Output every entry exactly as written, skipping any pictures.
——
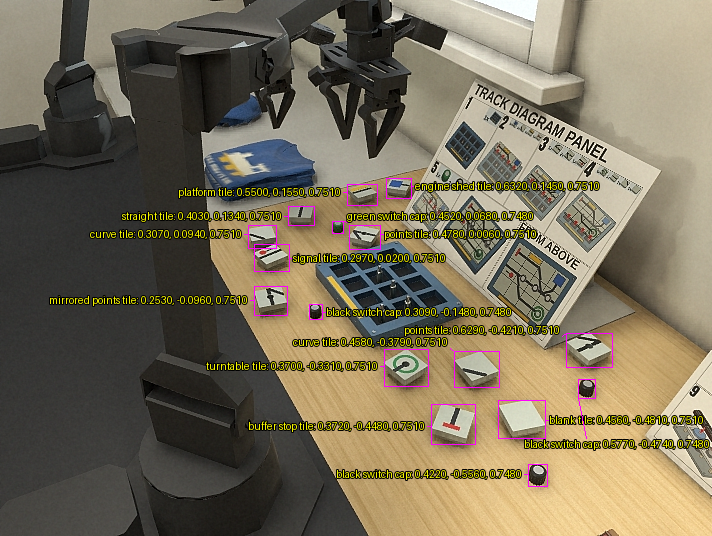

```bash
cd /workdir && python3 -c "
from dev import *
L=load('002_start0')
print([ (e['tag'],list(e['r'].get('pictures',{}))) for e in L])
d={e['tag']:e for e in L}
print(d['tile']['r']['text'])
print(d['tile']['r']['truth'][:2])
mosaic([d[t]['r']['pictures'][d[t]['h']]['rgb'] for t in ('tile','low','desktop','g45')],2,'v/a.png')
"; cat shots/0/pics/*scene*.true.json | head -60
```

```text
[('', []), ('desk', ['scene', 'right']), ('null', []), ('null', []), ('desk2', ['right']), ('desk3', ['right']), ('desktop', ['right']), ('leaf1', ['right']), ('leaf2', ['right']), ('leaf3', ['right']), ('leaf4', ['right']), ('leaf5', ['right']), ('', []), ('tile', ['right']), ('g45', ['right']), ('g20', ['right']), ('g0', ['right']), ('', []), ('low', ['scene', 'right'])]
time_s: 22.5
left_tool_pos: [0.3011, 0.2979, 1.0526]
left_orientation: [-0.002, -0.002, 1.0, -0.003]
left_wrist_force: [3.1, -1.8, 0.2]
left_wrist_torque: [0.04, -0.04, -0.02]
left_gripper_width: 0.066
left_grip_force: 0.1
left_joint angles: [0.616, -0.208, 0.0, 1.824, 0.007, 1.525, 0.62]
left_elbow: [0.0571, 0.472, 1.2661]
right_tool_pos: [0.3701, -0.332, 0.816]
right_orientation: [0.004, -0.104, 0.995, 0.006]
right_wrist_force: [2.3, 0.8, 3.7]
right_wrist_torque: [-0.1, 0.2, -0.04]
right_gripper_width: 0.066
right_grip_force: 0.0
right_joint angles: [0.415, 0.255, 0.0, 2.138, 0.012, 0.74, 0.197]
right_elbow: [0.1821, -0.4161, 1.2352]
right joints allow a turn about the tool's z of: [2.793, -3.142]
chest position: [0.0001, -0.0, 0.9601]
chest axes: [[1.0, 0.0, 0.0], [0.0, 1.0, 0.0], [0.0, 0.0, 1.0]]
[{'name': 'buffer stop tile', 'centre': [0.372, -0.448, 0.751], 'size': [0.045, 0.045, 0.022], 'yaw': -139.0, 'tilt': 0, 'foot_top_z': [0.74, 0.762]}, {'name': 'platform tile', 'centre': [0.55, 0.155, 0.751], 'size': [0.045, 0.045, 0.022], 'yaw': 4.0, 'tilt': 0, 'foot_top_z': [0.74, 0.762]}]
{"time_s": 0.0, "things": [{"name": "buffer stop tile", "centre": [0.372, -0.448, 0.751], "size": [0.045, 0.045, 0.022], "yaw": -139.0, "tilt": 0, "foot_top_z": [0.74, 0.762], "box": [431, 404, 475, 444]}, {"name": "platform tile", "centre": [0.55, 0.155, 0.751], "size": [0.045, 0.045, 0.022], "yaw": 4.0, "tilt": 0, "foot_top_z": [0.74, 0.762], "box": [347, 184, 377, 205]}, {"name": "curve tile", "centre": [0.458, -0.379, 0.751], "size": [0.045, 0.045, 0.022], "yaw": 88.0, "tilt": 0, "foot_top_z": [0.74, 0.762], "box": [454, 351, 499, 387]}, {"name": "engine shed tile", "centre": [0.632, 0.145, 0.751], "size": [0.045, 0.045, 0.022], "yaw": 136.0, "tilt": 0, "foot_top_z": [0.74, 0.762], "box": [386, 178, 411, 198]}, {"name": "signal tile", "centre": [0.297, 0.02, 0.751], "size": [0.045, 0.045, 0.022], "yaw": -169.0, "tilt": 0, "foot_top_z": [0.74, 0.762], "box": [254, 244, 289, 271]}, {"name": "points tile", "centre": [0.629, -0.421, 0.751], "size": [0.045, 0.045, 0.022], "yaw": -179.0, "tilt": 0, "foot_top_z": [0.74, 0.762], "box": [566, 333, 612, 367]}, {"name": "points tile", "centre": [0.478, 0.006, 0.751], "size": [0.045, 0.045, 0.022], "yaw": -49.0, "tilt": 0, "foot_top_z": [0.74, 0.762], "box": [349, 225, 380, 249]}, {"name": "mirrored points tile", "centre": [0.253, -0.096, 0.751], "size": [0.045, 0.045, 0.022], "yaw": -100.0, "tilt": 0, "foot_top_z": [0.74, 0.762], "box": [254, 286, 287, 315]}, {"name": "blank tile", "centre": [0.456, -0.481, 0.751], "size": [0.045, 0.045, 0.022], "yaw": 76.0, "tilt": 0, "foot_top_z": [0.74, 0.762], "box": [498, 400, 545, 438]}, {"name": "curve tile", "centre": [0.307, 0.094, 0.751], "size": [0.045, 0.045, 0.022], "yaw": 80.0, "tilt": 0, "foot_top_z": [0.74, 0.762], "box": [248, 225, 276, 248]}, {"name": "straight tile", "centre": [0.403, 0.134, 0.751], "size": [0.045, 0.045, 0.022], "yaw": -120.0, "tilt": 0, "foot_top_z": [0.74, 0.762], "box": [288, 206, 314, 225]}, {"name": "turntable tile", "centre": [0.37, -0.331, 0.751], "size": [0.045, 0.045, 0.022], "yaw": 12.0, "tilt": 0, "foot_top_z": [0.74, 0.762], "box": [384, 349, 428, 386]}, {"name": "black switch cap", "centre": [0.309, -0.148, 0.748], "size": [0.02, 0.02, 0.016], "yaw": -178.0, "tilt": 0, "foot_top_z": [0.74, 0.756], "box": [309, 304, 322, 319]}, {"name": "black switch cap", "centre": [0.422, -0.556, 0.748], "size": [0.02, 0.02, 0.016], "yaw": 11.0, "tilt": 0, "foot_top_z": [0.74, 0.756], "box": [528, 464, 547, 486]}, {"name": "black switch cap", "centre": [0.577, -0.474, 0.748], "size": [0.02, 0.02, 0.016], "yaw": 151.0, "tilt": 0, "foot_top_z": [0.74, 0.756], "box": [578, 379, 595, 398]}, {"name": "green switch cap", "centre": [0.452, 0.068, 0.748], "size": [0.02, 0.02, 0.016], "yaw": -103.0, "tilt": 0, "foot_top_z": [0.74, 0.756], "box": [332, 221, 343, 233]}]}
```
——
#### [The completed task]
```bash
cd /workdir && python3 -c "
from dev import *
L=load('002_start0')
print([ (e['tag'],list(e['r'].get('pictures',{}))) for e in L])
d={e['tag']:e for e in L}
print(d['tile']['r']['text'])
print(d['tile']['r']['truth'][:2])
mosaic([d[t]['r']['pictures'][d[t]['h']]['rgb'] for t in ('tile','low','desktop','g45')],2,'v/a.png')
"; cat shots/0/pics/*scene*.true.json | head -60
```

```text
[('', []), ('desk', ['scene', 'right']), ('null', []), ('null', []), ('desk2', ['right']), ('desk3', ['right']), ('desktop', ['right']), ('leaf1', ['right']), ('leaf2', ['right']), ('leaf3', ['right']), ('leaf4', ['right']), ('leaf5', ['right']), ('', []), ('tile', ['right']), ('g45', ['right']), ('g20', ['right']), ('g0', ['right']), ('', []), ('low', ['scene', 'right'])]
time_s: 22.5
left_tool_pos: [0.3011, 0.2979, 1.0526]
left_orientation: [-0.002, -0.002, 1.0, -0.003]
left_wrist_force: [3.1, -1.8, 0.2]
left_wrist_torque: [0.04, -0.04, -0.02]
left_gripper_width: 0.066
left_grip_force: 0.1
left_joint angles: [0.616, -0.208, 0.0, 1.824, 0.007, 1.525, 0.62]
left_elbow: [0.0571, 0.472, 1.2661]
right_tool_pos: [0.3701, -0.332, 0.816]
right_orientation: [0.004, -0.104, 0.995, 0.006]
right_wrist_force: [2.3, 0.8, 3.7]
right_wrist_torque: [-0.1, 0.2, -0.04]
right_gripper_width: 0.066
right_grip_force: 0.0
right_joint angles: [0.415, 0.255, 0.0, 2.138, 0.012, 0.74, 0.197]
right_elbow: [0.1821, -0.4161, 1.2352]
right joints allow a turn about the tool's z of: [2.793, -3.142]
chest position: [0.0001, -0.0, 0.9601]
chest axes: [[1.0, 0.0, 0.0], [0.0, 1.0, 0.0], [0.0, 0.0, 1.0]]
[{'name': 'buffer stop tile', 'centre': [0.372, -0.448, 0.751], 'size': [0.045, 0.045, 0.022], 'yaw': -139.0, 'tilt': 0, 'foot_top_z': [0.74, 0.762]}, {'name': 'platform tile', 'centre': [0.55, 0.155, 0.751], 'size': [0.045, 0.045, 0.022], 'yaw': 4.0, 'tilt': 0, 'foot_top_z': [0.74, 0.762]}]
{"time_s": 0.0, "things": [{"name": "buffer stop tile", "centre": [0.372, -0.448, 0.751], "size": [0.045, 0.045, 0.022], "yaw": -139.0, "tilt": 0, "foot_top_z": [0.74, 0.762], "box": [431, 404, 475, 444]}, {"name": "platform tile", "centre": [0.55, 0.155, 0.751], "size": [0.045, 0.045, 0.022], "yaw": 4.0, "tilt": 0, "foot_top_z": [0.74, 0.762], "box": [347, 184, 377, 205]}, {"name": "curve tile", "centre": [0.458, -0.379, 0.751], "size": [0.045, 0.045, 0.022], "yaw": 88.0, "tilt": 0, "foot_top_z": [0.74, 0.762], "box": [454, 351, 499, 387]}, {"name": "engine shed tile", "centre": [0.632, 0.145, 0.751], "size": [0.045, 0.045, 0.022], "yaw": 136.0, "tilt": 0, "foot_top_z": [0.74, 0.762], "box": [386, 178, 411, 198]}, {"name": "signal tile", "centre": [0.297, 0.02, 0.751], "size": [0.045, 0.045, 0.022], "yaw": -169.0, "tilt": 0, "foot_top_z": [0.74, 0.762], "box": [254, 244, 289, 271]}, {"name": "points tile", "centre": [0.629, -0.421, 0.751], "size": [0.045, 0.045, 0.022], "yaw": -179.0, "tilt": 0, "foot_top_z": [0.74, 0.762], "box": [566, 333, 612, 367]}, {"name": "points tile", "centre": [0.478, 0.006, 0.751], "size": [0.045, 0.045, 0.022], "yaw": -49.0, "tilt": 0, "foot_top_z": [0.74, 0.762], "box": [349, 225, 380, 249]}, {"name": "mirrored points tile", "centre": [0.253, -0.096, 0.751], "size": [0.045, 0.045, 0.022], "yaw": -100.0, "tilt": 0, "foot_top_z": [0.74, 0.762], "box": [254, 286, 287, 315]}, {"name": "blank tile", "centre": [0.456, -0.481, 0.751], "size": [0.045, 0.045, 0.022], "yaw": 76.0, "tilt": 0, "foot_top_z": [0.74, 0.762], "box": [498, 400, 545, 438]}, {"name": "curve tile", "centre": [0.307, 0.094, 0.751], "size": [0.045, 0.045, 0.022], "yaw": 80.0, "tilt": 0, "foot_top_z": [0.74, 0.762], "box": [248, 225, 276, 248]}, {"name": "straight tile", "centre": [0.403, 0.134, 0.751], "size": [0.045, 0.045, 0.022], "yaw": -120.0, "tilt": 0, "foot_top_z": [0.74, 0.762], "box": [288, 206, 314, 225]}, {"name": "turntable tile", "centre": [0.37, -0.331, 0.751], "size": [0.045, 0.045, 0.022], "yaw": 12.0, "tilt": 0, "foot_top_z": [0.74, 0.762], "box": [384, 349, 428, 386]}, {"name": "black switch cap", "centre": [0.309, -0.148, 0.748], "size": [0.02, 0.02, 0.016], "yaw": -178.0, "tilt": 0, "foot_top_z": [0.74, 0.756], "box": [309, 304, 322, 319]}, {"name": "black switch cap", "centre": [0.422, -0.556, 0.748], "size": [0.02, 0.02, 0.016], "yaw": 11.0, "tilt": 0, "foot_top_z": [0.74, 0.756], "box": [528, 464, 547, 486]}, {"name": "black switch cap", "centre": [0.577, -0.474, 0.748], "size": [0.02, 0.02, 0.016], "yaw": 151.0, "tilt": 0, "foot_top_z": [0.74, 0.756], "box": [578, 379, 595, 398]}, {"name": "green switch cap", "centre": [0.452, 0.068, 0.748], "size": [0.02, 0.02, 0.016], "yaw": -103.0, "tilt": 0, "foot_top_z": [0.74, 0.756], "box": [332, 221, 343, 233]}]}
```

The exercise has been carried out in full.